我不想聊周齐越,转移话题问起跳乐的情况。
说起跳乐,几人情绪都高涨起来,七嘴八舌的说着各种数据。
我在脑海里汇总了一下,发现比我预想的都好,某音的魔性,果然无论在哪个世界都不会打折扣。
“对了孟姐,最近很多人想投资我们,不乏实力强劲的大集团,你说我们要不要接受?”徐尧突然问我。
“我们缺钱吗?”我反问。
徐尧立刻摇头:“那是不缺的。”
怎么可能缺,跳乐刚上线不久,就有一家海外的风投公司注资了,人家财大气粗,直接撂下话来,缺钱就找他们,钱,人家有的是。

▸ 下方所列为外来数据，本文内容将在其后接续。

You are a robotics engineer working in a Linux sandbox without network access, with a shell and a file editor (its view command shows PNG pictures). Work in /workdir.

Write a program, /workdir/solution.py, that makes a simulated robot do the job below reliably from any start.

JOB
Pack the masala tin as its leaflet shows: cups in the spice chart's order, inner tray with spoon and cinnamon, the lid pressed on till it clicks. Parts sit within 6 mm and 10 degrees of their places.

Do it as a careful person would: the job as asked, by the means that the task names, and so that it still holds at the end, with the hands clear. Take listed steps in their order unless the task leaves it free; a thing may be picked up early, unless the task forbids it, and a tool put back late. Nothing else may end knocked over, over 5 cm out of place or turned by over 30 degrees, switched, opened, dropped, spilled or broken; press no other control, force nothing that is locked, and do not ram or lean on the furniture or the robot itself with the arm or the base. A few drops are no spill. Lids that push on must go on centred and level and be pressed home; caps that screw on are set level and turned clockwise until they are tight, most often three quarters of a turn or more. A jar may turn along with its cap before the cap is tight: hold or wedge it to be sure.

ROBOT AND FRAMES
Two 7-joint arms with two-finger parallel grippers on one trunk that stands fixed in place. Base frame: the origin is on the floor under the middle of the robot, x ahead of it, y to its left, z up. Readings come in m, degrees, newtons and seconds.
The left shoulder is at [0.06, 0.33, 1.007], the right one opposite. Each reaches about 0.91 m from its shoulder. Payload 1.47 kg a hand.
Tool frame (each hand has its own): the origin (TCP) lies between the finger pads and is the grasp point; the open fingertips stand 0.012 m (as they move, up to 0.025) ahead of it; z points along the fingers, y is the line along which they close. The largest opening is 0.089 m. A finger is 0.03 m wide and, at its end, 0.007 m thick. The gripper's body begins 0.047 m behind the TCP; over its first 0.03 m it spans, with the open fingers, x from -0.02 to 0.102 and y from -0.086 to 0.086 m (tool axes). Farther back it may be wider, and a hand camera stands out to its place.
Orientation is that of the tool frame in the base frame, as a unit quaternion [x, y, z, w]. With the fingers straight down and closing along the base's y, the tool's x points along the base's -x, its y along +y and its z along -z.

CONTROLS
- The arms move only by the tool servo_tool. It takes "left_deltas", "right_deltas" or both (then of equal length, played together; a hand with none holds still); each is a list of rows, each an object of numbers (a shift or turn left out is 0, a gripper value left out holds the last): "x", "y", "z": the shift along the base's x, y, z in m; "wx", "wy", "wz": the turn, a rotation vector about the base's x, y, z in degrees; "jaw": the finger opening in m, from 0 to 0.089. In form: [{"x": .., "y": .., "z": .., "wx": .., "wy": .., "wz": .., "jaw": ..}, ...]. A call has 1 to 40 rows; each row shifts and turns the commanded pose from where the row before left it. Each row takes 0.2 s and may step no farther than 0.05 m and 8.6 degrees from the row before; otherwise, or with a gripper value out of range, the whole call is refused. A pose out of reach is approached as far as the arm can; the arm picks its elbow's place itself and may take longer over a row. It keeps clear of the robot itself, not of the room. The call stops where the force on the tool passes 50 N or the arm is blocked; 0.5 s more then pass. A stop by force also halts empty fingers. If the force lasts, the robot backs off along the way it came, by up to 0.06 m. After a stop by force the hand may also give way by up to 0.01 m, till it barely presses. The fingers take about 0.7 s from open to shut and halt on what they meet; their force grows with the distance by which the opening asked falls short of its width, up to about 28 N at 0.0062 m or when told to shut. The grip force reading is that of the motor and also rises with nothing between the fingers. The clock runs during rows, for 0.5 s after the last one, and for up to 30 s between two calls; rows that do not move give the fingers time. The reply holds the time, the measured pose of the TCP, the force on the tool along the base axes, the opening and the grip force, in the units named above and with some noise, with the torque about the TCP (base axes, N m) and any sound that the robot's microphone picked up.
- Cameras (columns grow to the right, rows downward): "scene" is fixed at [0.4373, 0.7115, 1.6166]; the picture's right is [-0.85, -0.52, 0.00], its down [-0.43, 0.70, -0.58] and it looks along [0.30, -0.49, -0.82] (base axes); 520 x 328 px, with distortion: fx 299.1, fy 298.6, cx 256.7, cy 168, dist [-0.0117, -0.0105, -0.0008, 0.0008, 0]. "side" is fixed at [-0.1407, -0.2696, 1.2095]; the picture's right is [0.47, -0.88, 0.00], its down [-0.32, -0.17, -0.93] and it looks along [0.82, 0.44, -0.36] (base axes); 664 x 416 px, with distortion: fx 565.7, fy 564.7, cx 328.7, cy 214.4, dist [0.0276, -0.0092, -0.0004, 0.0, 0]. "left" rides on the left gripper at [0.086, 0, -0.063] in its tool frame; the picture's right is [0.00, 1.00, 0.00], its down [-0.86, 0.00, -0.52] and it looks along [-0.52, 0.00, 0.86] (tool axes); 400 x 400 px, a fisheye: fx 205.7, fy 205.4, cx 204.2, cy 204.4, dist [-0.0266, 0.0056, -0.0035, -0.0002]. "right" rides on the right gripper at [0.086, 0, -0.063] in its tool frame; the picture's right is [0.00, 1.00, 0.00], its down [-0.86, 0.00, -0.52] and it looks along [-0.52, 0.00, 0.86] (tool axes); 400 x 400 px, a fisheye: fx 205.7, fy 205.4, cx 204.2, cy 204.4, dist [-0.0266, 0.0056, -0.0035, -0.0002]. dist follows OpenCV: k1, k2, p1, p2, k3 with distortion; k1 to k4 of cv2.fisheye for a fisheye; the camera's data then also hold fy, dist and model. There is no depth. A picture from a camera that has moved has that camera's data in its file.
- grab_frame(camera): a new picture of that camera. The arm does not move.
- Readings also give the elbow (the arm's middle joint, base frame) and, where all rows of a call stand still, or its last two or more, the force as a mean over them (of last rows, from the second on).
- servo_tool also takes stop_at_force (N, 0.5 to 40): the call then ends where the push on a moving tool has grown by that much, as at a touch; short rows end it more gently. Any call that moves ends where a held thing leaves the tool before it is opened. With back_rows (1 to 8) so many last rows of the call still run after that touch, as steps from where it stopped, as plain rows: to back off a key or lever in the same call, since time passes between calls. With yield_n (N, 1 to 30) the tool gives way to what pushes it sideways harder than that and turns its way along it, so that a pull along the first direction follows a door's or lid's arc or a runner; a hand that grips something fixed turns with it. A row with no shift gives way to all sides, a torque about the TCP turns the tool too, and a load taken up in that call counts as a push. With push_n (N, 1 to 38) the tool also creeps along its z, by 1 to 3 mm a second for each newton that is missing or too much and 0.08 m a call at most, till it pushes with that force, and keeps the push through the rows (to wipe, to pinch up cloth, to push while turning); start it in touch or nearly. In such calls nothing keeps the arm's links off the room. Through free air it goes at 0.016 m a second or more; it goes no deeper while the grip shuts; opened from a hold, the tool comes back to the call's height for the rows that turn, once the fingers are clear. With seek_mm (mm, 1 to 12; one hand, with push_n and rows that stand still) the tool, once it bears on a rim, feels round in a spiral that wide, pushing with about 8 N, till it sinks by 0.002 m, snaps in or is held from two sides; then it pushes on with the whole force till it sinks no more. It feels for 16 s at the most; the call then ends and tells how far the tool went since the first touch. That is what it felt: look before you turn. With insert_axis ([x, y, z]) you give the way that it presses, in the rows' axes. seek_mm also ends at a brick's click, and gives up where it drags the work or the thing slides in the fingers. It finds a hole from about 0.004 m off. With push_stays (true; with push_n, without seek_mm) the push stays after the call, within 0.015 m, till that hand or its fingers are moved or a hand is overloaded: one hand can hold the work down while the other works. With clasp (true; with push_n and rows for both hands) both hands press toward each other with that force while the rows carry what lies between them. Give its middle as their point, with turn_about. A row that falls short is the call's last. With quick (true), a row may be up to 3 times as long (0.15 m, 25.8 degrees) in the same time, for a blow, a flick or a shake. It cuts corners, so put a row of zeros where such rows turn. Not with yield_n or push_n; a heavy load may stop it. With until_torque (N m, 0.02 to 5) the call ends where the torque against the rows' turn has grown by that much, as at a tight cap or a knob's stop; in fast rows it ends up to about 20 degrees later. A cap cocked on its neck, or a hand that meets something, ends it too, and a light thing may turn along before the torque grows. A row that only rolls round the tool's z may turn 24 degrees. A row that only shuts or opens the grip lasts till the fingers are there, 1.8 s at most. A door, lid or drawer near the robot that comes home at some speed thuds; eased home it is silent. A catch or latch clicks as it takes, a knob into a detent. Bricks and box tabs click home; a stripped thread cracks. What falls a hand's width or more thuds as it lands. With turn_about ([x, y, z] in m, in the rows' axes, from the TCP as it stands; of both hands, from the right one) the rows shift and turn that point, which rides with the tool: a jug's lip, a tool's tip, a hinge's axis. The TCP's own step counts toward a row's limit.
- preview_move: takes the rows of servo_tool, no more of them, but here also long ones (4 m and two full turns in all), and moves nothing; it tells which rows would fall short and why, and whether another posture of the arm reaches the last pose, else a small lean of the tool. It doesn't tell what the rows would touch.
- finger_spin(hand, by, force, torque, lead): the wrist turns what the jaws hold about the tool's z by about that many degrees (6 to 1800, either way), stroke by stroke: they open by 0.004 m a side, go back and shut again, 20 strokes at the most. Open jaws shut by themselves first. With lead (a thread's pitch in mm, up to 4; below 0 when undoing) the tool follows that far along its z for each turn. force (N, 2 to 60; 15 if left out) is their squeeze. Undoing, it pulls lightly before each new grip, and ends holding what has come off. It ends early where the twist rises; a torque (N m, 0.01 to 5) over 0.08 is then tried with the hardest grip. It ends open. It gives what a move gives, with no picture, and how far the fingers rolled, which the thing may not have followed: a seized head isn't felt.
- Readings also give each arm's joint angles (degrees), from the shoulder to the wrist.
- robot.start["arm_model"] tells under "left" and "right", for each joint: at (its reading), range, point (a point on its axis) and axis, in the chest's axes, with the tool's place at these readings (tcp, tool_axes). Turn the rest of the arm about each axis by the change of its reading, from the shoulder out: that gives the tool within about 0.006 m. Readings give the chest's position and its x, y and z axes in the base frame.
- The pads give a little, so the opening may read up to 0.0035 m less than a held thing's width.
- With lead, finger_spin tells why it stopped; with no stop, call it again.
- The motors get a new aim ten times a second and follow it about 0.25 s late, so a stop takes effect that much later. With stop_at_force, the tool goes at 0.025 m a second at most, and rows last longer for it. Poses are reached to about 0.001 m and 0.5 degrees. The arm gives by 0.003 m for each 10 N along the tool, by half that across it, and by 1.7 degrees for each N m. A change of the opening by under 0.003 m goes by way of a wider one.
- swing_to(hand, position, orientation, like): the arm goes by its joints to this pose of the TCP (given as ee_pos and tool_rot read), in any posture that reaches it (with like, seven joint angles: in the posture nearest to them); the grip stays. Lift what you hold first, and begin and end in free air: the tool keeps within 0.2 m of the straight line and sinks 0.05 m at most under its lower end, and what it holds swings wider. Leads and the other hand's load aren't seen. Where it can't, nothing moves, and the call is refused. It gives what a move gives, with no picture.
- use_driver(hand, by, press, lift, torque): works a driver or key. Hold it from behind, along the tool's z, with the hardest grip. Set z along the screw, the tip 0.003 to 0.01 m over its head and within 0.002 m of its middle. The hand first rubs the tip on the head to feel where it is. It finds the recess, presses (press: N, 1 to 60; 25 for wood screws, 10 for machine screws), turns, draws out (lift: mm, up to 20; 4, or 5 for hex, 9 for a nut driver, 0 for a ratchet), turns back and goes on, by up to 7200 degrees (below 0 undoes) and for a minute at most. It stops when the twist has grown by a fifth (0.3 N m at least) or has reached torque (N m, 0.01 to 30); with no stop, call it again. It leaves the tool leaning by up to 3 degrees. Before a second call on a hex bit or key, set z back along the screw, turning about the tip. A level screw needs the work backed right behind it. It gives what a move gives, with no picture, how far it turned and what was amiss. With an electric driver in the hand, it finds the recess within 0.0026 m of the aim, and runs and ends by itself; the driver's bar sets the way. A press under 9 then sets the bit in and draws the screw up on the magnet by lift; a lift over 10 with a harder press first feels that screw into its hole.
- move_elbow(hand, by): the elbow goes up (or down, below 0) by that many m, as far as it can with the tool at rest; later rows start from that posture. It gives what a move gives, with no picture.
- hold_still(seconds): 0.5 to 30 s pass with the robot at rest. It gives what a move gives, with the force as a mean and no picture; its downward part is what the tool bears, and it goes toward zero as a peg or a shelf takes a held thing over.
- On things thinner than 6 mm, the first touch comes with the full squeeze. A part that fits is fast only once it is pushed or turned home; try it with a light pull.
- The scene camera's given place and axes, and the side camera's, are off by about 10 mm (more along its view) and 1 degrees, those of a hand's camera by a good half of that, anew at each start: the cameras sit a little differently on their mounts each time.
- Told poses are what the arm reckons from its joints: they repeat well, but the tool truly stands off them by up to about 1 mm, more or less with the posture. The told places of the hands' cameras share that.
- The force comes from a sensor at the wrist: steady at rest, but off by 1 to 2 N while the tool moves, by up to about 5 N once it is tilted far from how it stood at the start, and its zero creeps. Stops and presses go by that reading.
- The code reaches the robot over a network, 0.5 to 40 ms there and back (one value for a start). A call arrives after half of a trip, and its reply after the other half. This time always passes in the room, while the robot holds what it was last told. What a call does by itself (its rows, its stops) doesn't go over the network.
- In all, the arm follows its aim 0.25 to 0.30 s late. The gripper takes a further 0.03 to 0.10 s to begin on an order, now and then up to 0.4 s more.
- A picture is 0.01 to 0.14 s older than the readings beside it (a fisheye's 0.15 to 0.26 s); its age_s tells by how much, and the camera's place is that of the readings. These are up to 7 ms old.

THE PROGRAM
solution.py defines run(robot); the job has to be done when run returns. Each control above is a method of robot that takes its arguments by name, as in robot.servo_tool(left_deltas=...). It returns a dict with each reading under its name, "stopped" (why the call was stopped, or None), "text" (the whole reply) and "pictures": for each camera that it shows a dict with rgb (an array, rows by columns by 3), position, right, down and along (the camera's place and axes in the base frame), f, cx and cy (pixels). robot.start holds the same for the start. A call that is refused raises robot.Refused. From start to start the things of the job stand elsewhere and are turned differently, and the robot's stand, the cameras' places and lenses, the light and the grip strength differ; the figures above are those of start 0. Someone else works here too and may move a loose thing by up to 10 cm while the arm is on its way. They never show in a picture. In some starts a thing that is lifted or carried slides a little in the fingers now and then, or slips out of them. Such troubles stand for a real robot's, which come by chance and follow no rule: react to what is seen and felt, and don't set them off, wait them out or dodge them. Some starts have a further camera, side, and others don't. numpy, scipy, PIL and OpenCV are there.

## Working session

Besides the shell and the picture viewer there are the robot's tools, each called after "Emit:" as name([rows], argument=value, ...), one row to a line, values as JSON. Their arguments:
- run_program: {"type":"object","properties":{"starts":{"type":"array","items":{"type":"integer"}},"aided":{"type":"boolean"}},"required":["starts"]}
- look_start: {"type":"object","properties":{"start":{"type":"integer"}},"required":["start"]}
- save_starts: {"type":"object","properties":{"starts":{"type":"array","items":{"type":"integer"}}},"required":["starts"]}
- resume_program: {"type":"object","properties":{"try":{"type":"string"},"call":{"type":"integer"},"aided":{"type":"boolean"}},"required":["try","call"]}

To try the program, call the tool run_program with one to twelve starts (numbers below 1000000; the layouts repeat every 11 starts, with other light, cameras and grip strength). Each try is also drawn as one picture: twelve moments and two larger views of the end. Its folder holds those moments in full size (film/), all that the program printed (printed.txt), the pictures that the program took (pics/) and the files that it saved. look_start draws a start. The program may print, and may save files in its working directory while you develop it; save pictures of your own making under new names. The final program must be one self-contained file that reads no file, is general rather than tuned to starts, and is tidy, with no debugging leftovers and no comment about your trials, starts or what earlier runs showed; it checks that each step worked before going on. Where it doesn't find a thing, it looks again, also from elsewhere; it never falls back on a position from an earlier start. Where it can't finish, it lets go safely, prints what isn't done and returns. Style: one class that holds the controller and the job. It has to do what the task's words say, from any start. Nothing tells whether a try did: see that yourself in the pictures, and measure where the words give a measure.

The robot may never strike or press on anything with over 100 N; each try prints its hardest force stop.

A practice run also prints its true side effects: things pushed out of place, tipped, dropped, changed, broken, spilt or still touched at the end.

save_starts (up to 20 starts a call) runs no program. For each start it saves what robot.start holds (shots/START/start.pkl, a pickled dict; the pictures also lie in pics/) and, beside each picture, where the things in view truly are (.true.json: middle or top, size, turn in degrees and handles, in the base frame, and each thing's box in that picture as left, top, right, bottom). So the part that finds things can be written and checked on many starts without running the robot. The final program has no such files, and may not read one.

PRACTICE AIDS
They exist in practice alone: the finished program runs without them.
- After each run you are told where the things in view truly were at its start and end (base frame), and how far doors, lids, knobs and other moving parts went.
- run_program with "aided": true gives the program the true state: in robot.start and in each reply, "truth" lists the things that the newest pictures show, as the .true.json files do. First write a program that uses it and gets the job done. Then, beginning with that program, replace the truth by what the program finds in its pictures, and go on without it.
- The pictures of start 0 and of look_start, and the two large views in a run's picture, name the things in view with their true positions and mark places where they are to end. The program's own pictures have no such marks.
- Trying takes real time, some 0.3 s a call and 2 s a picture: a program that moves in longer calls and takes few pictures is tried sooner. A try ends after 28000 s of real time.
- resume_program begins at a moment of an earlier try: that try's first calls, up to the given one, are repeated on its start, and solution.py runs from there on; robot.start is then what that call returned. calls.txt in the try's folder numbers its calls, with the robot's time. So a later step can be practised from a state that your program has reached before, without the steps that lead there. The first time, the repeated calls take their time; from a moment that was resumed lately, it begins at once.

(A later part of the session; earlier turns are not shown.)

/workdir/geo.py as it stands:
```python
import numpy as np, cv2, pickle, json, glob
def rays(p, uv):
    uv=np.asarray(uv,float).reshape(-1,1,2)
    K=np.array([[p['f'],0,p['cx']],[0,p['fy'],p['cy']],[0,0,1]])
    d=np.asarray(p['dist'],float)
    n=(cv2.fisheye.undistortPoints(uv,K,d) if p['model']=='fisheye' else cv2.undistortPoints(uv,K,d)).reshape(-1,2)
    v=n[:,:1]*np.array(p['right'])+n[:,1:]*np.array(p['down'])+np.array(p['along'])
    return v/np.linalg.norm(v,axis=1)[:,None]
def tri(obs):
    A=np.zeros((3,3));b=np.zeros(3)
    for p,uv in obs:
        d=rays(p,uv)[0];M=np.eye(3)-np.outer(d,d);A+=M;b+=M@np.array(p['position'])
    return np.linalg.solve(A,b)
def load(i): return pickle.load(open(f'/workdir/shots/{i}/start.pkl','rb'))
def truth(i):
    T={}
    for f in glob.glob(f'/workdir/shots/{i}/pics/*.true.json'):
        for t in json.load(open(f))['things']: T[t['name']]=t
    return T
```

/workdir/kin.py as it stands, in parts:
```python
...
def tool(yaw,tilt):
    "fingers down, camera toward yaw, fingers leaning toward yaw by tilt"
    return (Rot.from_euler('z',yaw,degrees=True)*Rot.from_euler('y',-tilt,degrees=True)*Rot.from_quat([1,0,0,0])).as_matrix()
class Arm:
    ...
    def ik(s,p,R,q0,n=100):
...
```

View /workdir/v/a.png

“不缺你不拒了想啥呢,嫌手里的股份太多?”我又是一记灵魂拷问。
徐尧又立刻摇头,谁嫌股份多啊,他都后悔当时没找家里借点钱,多拿些股份了。
他们陪我在病房里说了一会话,半小时刚过,保镖就进来赶人,说寂哥给的会客时间到了,请他们改天再来。
几人没一个敢反抗陆寂的,加上也希望我早点康复,虽不舍,但也都麻利的走了。